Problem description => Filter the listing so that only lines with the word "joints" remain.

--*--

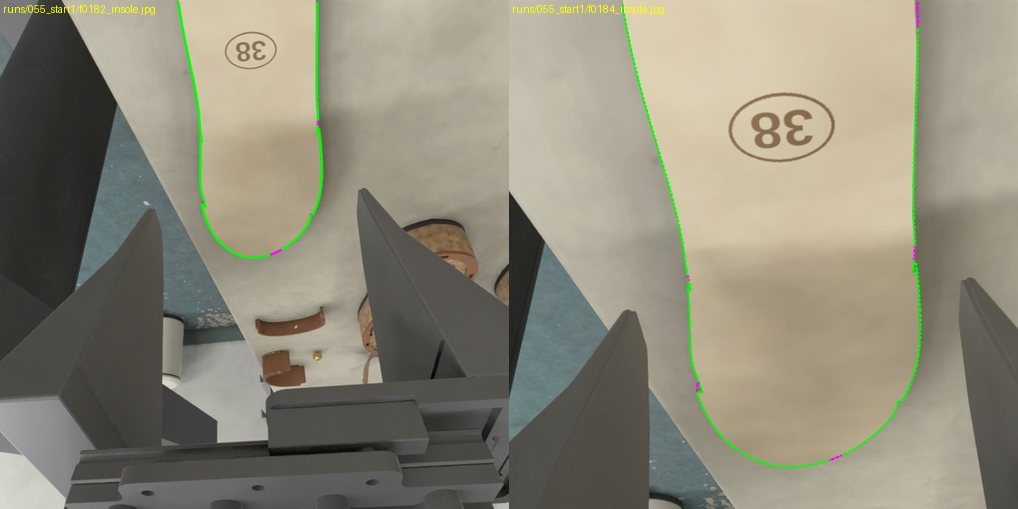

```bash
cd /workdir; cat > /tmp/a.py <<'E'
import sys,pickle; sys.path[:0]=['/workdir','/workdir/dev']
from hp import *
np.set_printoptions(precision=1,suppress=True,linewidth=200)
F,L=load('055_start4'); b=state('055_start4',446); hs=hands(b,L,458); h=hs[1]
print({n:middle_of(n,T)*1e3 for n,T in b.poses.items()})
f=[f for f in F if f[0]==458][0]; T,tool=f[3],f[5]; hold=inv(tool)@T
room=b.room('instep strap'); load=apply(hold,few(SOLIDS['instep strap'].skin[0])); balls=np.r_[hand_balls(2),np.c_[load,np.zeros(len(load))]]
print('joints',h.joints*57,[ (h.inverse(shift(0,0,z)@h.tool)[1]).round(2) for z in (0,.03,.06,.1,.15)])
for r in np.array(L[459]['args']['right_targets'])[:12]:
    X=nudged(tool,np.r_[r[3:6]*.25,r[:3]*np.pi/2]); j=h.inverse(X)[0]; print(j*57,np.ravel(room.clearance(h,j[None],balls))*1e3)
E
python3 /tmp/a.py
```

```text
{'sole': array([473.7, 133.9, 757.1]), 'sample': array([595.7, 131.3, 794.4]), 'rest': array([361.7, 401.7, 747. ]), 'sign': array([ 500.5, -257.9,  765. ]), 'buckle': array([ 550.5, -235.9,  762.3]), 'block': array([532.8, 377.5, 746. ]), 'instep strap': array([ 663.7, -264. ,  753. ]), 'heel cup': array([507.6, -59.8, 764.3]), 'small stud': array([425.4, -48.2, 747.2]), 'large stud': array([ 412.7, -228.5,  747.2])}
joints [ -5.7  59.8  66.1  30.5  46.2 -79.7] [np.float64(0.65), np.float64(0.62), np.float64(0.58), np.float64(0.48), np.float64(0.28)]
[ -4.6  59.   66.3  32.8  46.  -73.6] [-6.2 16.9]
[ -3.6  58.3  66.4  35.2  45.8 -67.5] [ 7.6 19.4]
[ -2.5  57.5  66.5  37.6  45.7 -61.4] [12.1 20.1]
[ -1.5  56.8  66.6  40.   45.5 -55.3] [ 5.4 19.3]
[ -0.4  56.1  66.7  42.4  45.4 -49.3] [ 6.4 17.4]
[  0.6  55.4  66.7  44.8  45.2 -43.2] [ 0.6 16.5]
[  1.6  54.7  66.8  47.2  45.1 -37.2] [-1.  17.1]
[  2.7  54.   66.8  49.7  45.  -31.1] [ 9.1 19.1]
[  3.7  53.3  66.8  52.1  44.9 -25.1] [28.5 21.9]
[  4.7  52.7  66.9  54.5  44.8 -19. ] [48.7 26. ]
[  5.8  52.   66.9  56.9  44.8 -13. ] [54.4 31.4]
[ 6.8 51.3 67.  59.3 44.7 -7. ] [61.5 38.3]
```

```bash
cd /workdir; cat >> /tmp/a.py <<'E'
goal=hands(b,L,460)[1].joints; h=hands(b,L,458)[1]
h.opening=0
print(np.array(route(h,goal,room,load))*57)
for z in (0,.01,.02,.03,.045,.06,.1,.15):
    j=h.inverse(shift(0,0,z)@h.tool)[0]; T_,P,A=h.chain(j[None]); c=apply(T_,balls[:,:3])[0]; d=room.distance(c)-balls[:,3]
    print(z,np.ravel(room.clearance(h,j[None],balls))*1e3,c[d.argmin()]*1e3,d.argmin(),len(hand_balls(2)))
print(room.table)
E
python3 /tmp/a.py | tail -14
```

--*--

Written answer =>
print('joints',h.joints*57,[ (h.inverse(shift(0,0,z)@h.tool)[1]).round(2) for z in (0,.03,.06,.1,.15)])
joints [ -5.7  59.8  66.1  30.5  46.2 -79.7] [np.float64(0.65), np.float64(0.62), np.float64(0.58), np.float64(0.48), np.float64(0.28)]
goal=hands(b,L,460)[1].joints; h=hands(b,L,458)[1]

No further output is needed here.